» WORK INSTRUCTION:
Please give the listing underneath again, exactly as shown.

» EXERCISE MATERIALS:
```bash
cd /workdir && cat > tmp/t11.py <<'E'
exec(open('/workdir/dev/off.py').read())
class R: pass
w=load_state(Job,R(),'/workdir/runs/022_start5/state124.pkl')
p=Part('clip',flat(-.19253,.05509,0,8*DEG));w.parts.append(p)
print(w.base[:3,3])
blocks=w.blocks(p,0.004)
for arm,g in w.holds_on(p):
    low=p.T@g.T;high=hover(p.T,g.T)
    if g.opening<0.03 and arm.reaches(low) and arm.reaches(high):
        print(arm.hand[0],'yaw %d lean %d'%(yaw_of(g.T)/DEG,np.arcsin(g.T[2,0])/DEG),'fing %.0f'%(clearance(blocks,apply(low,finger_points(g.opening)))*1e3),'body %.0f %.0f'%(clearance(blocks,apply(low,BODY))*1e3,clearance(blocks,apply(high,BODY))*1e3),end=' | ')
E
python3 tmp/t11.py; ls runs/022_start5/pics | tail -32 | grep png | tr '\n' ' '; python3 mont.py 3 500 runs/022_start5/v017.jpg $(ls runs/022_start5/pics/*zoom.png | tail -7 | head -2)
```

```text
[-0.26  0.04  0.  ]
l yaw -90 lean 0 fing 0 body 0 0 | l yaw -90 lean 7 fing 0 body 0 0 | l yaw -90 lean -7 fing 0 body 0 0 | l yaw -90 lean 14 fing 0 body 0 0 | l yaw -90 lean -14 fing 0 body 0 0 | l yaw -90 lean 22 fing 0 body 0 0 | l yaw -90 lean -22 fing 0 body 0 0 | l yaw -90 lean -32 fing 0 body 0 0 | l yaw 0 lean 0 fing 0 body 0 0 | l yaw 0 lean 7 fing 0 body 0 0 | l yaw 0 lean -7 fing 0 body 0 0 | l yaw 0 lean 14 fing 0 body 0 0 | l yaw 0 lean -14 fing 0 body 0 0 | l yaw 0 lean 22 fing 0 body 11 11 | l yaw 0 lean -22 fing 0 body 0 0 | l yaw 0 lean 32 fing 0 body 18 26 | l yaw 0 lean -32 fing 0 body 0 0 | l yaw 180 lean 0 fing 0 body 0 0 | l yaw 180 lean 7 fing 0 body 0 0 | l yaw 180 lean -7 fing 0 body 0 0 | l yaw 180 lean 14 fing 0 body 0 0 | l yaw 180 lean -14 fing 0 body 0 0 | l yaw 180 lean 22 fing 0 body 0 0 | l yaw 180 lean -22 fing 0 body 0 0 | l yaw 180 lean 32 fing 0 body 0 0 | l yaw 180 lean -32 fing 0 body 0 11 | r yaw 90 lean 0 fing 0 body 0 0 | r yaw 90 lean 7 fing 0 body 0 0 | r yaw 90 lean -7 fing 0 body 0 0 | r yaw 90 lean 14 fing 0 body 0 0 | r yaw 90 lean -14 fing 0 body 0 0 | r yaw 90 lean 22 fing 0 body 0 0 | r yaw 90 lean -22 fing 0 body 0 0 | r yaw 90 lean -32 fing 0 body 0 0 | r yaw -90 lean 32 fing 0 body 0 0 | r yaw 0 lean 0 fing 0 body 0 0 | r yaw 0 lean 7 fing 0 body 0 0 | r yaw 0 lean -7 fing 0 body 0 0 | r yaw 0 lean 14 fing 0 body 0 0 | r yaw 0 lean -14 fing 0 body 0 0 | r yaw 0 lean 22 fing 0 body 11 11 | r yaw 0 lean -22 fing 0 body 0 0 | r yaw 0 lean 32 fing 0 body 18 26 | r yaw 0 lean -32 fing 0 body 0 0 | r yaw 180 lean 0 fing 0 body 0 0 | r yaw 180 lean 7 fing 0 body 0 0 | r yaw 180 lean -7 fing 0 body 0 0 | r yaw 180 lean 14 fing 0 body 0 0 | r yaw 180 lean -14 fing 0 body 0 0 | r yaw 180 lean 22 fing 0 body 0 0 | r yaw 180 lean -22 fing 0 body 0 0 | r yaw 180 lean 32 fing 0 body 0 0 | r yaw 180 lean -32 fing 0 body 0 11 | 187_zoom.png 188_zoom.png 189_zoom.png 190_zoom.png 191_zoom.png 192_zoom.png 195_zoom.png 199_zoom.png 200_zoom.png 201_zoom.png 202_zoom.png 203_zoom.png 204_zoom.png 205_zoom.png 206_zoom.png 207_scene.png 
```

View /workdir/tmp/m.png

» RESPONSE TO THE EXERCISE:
```bash
cd /workdir && cat > tmp/t11.py <<'E'
exec(open('/workdir/dev/off.py').read())
class R: pass
w=load_state(Job,R(),'/workdir/runs/022_start5/state124.pkl')
p=Part('clip',flat(-.19253,.05509,0,8*DEG));w.parts.append(p)
print(w.base[:3,3])
blocks=w.blocks(p,0.004)
for arm,g in w.holds_on(p):
    low=p.T@g.T;high=hover(p.T,g.T)
    if g.opening<0.03 and arm.reaches(low) and arm.reaches(high):
        print(arm.hand[0],'yaw %d lean %d'%(yaw_of(g.T)/DEG,np.arcsin(g.T[2,0])/DEG),'fing %.0f'%(clearance(blocks,apply(low,finger_points(g.opening)))*1e3),'body %.0f %.0f'%(clearance(blocks,apply(low,BODY))*1e3,clearance(blocks,apply(high,BODY))*1e3),end=' | ')
E
python3 tmp/t11.py; ls runs/022_start5/pics | tail -32 | grep png | tr '\n' ' '; python3 mont.py 3 500 runs/022_start5/v017.jpg $(ls runs/022_start5/pics/*zoom.png | tail -7 | head -2)
```

```text
[-0.26  0.04  0.  ]
l yaw -90 lean 0 fing 0 body 0 0 | l yaw -90 lean 7 fing 0 body 0 0 | l yaw -90 lean -7 fing 0 body 0 0 | l yaw -90 lean 14 fing 0 body 0 0 | l yaw -90 lean -14 fing 0 body 0 0 | l yaw -90 lean 22 fing 0 body 0 0 | l yaw -90 lean -22 fing 0 body 0 0 | l yaw -90 lean -32 fing 0 body 0 0 | l yaw 0 lean 0 fing 0 body 0 0 | l yaw 0 lean 7 fing 0 body 0 0 | l yaw 0 lean -7 fing 0 body 0 0 | l yaw 0 lean 14 fing 0 body 0 0 | l yaw 0 lean -14 fing 0 body 0 0 | l yaw 0 lean 22 fing 0 body 11 11 | l yaw 0 lean -22 fing 0 body 0 0 | l yaw 0 lean 32 fing 0 body 18 26 | l yaw 0 lean -32 fing 0 body 0 0 | l yaw 180 lean 0 fing 0 body 0 0 | l yaw 180 lean 7 fing 0 body 0 0 | l yaw 180 lean -7 fing 0 body 0 0 | l yaw 180 lean 14 fing 0 body 0 0 | l yaw 180 lean -14 fing 0 body 0 0 | l yaw 180 lean 22 fing 0 body 0 0 | l yaw 180 lean -22 fing 0 body 0 0 | l yaw 180 lean 32 fing 0 body 0 0 | l yaw 180 lean -32 fing 0 body 0 11 | r yaw 90 lean 0 fing 0 body 0 0 | r yaw 90 lean 7 fing 0 body 0 0 | r yaw 90 lean -7 fing 0 body 0 0 | r yaw 90 lean 14 fing 0 body 0 0 | r yaw 90 lean -14 fing 0 body 0 0 | r yaw 90 lean 22 fing 0 body 0 0 | r yaw 90 lean -22 fing 0 body 0 0 | r yaw 90 lean -32 fing 0 body 0 0 | r yaw -90 lean 32 fing 0 body 0 0 | r yaw 0 lean 0 fing 0 body 0 0 | r yaw 0 lean 7 fing 0 body 0 0 | r yaw 0 lean -7 fing 0 body 0 0 | r yaw 0 lean 14 fing 0 body 0 0 | r yaw 0 lean -14 fing 0 body 0 0 | r yaw 0 lean 22 fing 0 body 11 11 | r yaw 0 lean -22 fing 0 body 0 0 | r yaw 0 lean 32 fing 0 body 18 26 | r yaw 0 lean -32 fing 0 body 0 0 | r yaw 180 lean 0 fing 0 body 0 0 | r yaw 180 lean 7 fing 0 body 0 0 | r yaw 180 lean -7 fing 0 body 0 0 | r yaw 180 lean 14 fing 0 body 0 0 | r yaw 180 lean -14 fing 0 body 0 0 | r yaw 180 lean 22 fing 0 body 0 0 | r yaw 180 lean -22 fing 0 body 0 0 | r yaw 180 lean 32 fing 0 body 0 0 | r yaw 180 lean -32 fing 0 body 0 11 | 187_zoom.png 188_zoom.png 189_zoom.png 190_zoom.png 191_zoom.png 192_zoom.png 195_zoom.png 199_zoom.png 200_zoom.png 201_zoom.png 202_zoom.png 203_zoom.png 204_zoom.png 205_zoom.png 206_zoom.png 207_scene.png 
```

View /workdir/tmp/m.png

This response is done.